Role of Spin Noise in the Detection of Nanoscale Ensembles of Nuclear Spins

When probing nuclear spins in materials on the nanometer scale, random fluctuations of the spin polarization will exceed the mean Boltzmann polarization for sample volumes below about $(100\mathrm{nm}{)}^3$. In this Letter, we use magnetic resonance force microscopy to observe nuclear spin fluctuations in real time. We show how reproducible measurements of the polarization variance can be obtained by controlling the spin correlation time and rapidly sampling a large number of independent spin configurations. This allows significant improvement in the signal-to-noise ratio for nanometer-scale magnetic resonance imaging.

Figure 1

(a) Experimental setup. A $(4\mu \mathrm{m}{)}^3$ ${\mathrm{CaF}}_2$ particle attached to the end of a single-crystal Si cantilever ($f_c=2.6\mathrm{kHz}$, $k_c=86\mu \mathrm{N}/\mathrm{m}$, and $Q=18500$) is positioned 80 nm above a FeCo-magnetic tip and placed in a static external field $B_0=2.85\mathrm{T}$ ($B_0||\mathbf{z}$). ${}^{19}\mathrm{F}$ spins are excited by an rf magnetic field $B_1=4\mathrm{mT}$ ($B_1||\mathbf{y}$), generated by passing current $I(t)$ through a microwire situated directly under the tip [16]. All experiments are carried out at 4.2 K and in high vacuum. (b) Protocol used for spin detection and randomization.
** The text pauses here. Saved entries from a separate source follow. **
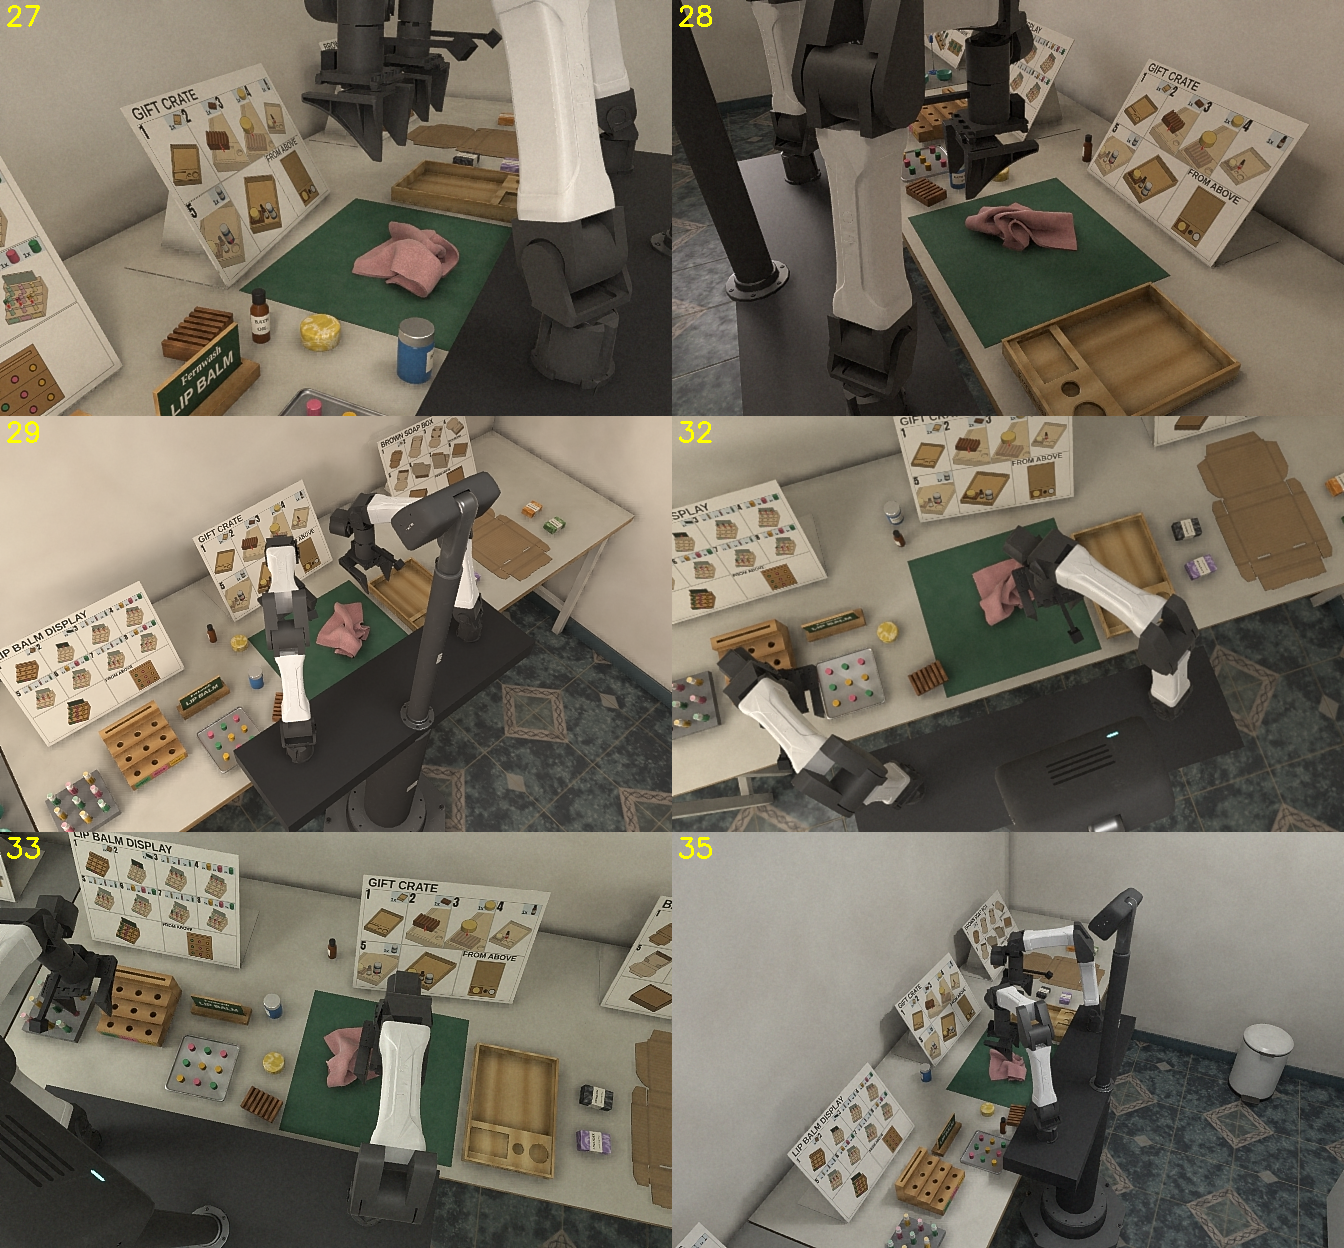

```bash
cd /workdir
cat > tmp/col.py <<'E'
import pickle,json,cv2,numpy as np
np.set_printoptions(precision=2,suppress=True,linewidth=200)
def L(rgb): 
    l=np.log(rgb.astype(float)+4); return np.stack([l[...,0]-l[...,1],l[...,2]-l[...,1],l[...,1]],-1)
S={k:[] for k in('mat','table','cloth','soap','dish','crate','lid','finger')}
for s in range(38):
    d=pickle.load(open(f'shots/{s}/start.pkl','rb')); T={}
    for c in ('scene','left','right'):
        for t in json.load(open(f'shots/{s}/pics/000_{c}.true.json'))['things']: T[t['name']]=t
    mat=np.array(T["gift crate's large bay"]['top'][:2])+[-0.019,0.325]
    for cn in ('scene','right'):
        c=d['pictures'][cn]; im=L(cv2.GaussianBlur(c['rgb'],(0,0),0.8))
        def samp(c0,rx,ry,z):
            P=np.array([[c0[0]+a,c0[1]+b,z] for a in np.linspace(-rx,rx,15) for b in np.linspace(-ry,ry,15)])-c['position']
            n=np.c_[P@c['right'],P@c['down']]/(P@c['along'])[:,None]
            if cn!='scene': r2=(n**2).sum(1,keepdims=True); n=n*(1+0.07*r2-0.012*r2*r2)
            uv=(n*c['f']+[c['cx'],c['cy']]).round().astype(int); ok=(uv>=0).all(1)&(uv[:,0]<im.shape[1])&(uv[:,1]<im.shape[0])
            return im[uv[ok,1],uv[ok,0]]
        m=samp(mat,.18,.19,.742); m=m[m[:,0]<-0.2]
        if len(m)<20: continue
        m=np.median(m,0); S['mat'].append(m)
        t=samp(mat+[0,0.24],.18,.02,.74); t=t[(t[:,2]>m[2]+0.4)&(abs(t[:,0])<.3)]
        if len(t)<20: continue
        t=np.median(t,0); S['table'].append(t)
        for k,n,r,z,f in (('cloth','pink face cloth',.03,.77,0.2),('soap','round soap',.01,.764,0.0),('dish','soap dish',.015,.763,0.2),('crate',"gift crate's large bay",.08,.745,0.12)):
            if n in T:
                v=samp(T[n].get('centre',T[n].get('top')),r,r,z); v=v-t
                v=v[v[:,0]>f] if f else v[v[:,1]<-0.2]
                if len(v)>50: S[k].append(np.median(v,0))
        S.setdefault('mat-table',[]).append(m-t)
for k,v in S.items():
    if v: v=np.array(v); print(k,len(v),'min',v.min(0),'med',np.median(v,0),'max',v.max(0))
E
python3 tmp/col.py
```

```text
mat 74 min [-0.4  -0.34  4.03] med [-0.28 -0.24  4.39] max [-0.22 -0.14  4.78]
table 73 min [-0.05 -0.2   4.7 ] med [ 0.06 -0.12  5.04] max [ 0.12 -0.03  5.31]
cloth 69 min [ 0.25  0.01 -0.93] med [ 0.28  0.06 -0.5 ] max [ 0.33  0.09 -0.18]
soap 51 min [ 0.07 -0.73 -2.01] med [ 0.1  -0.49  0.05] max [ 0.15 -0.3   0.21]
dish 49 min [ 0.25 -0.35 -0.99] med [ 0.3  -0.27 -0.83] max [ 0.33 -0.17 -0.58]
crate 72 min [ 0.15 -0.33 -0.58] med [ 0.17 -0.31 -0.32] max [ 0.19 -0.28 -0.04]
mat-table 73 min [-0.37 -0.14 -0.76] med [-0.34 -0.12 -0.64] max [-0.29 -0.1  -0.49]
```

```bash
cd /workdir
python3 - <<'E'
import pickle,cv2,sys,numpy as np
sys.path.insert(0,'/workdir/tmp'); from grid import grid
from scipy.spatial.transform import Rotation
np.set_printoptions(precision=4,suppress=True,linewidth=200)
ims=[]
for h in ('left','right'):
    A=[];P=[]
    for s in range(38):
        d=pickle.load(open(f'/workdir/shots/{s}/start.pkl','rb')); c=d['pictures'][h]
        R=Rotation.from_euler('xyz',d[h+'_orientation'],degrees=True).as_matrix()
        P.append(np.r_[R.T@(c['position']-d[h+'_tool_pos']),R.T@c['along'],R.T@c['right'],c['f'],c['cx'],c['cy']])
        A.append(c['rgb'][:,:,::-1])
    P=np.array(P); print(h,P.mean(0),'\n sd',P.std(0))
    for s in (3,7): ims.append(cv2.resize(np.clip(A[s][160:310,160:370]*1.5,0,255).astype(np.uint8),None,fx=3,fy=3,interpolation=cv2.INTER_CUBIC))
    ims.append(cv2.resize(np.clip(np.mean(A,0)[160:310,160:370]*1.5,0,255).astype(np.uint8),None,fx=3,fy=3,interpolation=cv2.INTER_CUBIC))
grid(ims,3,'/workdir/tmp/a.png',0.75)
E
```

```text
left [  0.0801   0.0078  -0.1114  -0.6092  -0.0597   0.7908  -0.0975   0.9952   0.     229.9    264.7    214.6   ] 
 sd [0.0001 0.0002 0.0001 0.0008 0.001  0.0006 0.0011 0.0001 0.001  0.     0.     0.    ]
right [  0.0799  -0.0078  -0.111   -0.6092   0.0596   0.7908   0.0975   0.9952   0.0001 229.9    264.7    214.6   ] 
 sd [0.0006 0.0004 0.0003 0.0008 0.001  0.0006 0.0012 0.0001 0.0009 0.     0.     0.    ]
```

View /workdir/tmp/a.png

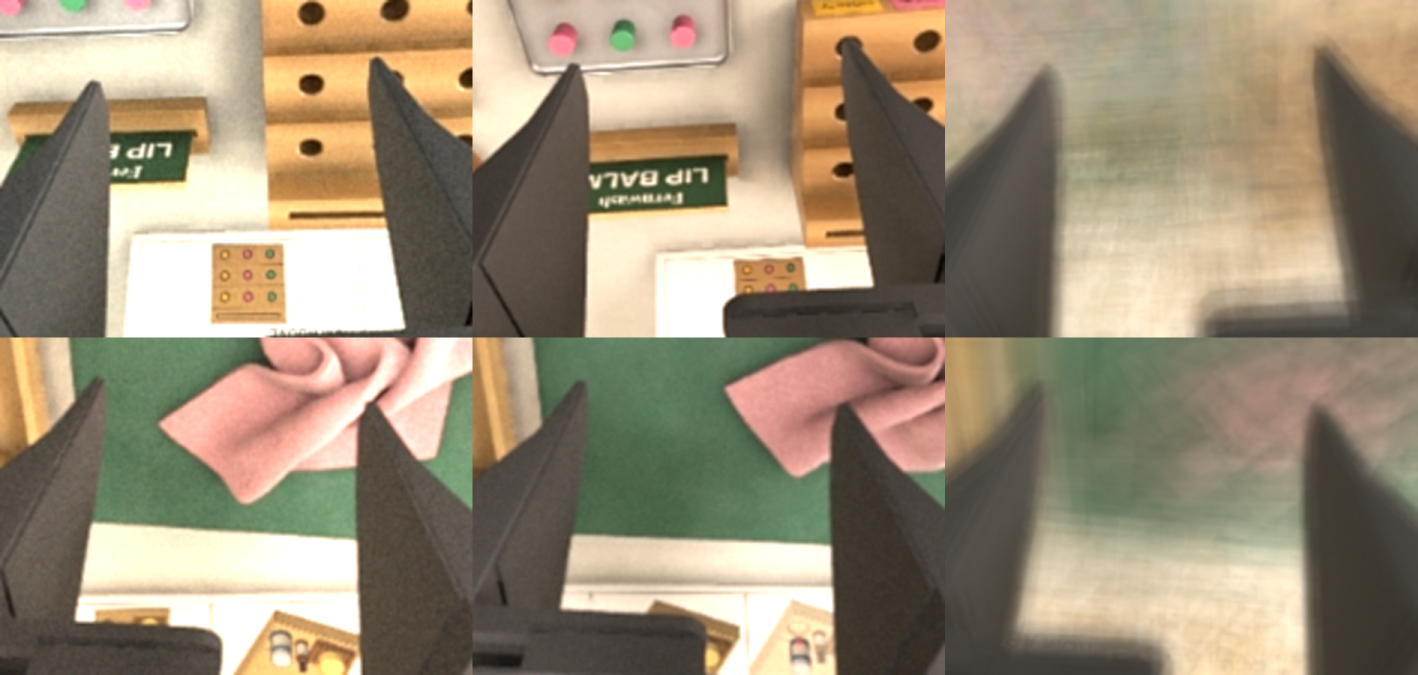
Repetitive rf frequency sweeps with a center frequency of 114.8 MHz invert the spins adiabatically twice per cantilever cycle [17, 18]. For spin randomization, the rf field is interrupted at fixed intervals ${\tau }_r$ by a burst of $\pi /2$ pulses. Spin polarization is completely uncorrelated before and after randomization pulses. (c) Signal processing protocol as described in the text.

Figure 2

Cantilever tip oscillation amplitude as a function of time. (a) In-phase signal $X(t)$ in the presence of the ${}^{19}\mathrm{F}$ spins fluctuating naturally with a spin signal correlation time of ${\tau }_m\approx 3.5\mathrm{s}$ [13]. (b) Quadrature signal $Y(t)$ due to thermal fluctuations of the cantilever. The observed thermal noise correlation time ($\tau \approx 200\mathrm{ms}$) is set by cantilever and filter bandwidths. (c) Same as (a), but spins are periodically rerandomized every ${\tau }_r=351\mathrm{ms}$. (d) Normalized autocorrelation function of spin signals obtained by analysis of an 8 min long record and after subtracting the measurement thermal noise autocorrelation function.

Figure 3

(a) One-dimensional image scans in the $\mathbf{x}$ direction of the calcium fluoride sample. The points are the measured variances of the spin force and the solid lines are guides for the eye. Scatter of the data points in the top image is due to the uncertainty of the variance estimates. Much improved SNR is seen in the lower image where the spins are periodically randomized at ${\tau }_r=113\mathrm{ms}$. (b) Data points showing SNR for 1 min measurements as a function of the randomization interval ${\tau }_r$. The solid line represents the expected SNR based on Eq. (5) using known experimental parameters (no free fit parameters).